Physics-informed neural networks for parameter learning of wildfire spreading

TL;DR

This work introduces a physics-informed neural network (PiNN) designed to learn the unknown parameters of an interpretable wildfire spreading model that will enhance intelligent wildfire management and risk assessment, providing a powerful tool for proactive and reactive strategies.

Abstract

Wildland fires pose a terrifying natural hazard, underscoring the urgent need to develop data-driven and physics-informed digital twins for wildfire prevention, monitoring, intervention, and response. In this direction of research, this work introduces a physics-informed neural network (PiNN) designed to learn the unknown parameters of an interpretable wildfire spreading model.
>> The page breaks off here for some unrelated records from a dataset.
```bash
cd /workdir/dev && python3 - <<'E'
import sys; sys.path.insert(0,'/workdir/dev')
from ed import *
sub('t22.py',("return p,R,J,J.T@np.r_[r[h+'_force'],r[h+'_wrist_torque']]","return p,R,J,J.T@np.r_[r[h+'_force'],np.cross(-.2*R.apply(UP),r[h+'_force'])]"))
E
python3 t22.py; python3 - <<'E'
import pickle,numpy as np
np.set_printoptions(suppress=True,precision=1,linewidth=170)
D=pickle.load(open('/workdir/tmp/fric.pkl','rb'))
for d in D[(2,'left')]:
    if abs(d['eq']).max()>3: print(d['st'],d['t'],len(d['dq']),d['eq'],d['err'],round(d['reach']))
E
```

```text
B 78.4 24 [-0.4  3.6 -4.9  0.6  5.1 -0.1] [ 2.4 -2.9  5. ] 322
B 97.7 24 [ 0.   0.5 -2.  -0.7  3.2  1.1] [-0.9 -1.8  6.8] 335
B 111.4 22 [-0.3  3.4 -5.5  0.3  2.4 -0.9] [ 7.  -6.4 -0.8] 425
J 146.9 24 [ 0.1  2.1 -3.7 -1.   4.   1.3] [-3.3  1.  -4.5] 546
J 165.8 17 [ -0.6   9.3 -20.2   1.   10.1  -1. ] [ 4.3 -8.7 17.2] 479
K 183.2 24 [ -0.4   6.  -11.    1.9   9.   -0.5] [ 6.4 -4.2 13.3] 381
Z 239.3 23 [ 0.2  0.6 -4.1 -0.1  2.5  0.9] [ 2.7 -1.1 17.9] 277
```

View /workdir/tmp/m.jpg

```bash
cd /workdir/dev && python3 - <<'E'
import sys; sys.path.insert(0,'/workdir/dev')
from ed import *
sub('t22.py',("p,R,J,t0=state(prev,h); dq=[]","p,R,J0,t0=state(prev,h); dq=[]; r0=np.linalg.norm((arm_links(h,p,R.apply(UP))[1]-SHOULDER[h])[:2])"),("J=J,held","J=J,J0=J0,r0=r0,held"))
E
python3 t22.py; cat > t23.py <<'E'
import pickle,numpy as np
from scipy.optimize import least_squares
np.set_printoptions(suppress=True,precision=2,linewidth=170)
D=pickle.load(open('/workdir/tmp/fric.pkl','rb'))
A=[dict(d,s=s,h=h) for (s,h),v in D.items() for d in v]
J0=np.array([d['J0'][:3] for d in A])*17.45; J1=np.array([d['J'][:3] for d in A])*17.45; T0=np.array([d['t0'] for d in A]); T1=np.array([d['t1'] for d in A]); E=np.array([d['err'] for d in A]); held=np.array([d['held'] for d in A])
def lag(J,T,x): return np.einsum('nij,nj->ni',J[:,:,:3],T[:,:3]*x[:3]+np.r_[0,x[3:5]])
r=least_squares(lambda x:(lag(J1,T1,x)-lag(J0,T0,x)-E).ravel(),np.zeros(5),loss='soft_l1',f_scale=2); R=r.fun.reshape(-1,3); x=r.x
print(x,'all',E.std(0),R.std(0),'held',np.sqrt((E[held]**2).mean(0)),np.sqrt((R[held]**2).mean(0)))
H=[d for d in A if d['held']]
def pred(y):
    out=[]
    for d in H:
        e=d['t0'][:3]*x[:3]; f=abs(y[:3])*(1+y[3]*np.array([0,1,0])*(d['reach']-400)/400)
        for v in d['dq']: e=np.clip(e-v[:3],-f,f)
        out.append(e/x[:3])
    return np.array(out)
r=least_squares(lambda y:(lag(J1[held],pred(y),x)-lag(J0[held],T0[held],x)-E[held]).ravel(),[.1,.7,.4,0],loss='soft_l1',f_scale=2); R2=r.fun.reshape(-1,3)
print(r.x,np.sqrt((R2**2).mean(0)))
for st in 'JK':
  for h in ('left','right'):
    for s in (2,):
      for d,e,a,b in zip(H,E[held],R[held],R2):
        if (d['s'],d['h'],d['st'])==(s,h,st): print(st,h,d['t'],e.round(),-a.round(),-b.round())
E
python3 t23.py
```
The considered modeling approach integrates fundamental physical laws articulated by key model parameters essential for capturing the complex behavior of wildfires. The proposed machine learning framework leverages the theory of artificial neural networks with the physical constraints governing wildfire dynamics, including the first principles of mass and energy conservation. Training of the PiNN for physics-informed parameter identification is realized using synthetic data on the spatiotemporal evolution of one- and two-dimensional firefronts, derived from a high-fidelity simulator, as well as empirical data (ground surface thermal images) from the Troy Fire that occurred on June 19, 2002, in California. The parameter learning results demonstrate the predictive ability of the proposed PiNN in uncovering the unknown coefficients of the wildfire model in one- and two-dimensional fire spreading scenarios as well as the Troy Fire. Additionally, this methodology exhibits robustness by identifying the same parameters even in the presence of noisy data. By integrating this PiNN approach into a comprehensive framework, the envisioned physics-informed digital twin will enhance intelligent wildfire management and risk assessment, providing a powerful tool for proactive and reactive strategies.

Figures (14)

• Figure 1: Architecture of the proposed PiNN for learning the parameters of the wildfire spreading model. The ANN on the left represents the physics-uninformed (data-driven) surrogate predictor, while the right network illustrates the physics-informed (data-uninformed though) residual, initial and boundary conditions of the wildfire model, and the data-informed cost function (data fitting) that penalizes deviation of the surrogate model predictions from the synthetic data.
• Figure 2: Parameter learning and convergence in the 1D firefront of the wildfire spreading model. The predicted vector of the three model parameters is $\hat{\bm{\theta}} = \left[0.408\,\, 0.25\,\, 0.61\right]^\mathsf{T}$, while the true vector used for generating the training dataset is $\bm{\theta}^{*} = \left[0.41\,\, 0.25\,\, 0.61\right]^\mathsf{T}$.
• Figure 3: 1D spatiotemporal firefront for the three state variables: $T, E, X$. The left column presents the explicit solution of the physics-based wildfire spreading model, while the right column displays the prediction of PINNs. Both cases are provided in a dimensionless form.
• Figure 4: Comparison of the temperature distribution between the explicit solution and the prediction of PiNNs at two specific non-dimensional time instants: $t = 0.5$ and $t =1$, for all nodes across the spatial firefront.
• Figure 5: Representation of the training dataset distributions across the temperature profile in both space and time for Case 1 (optimal), 1A, 1B, and 1C. Dot symbols represent the sampling data points used for training in each case.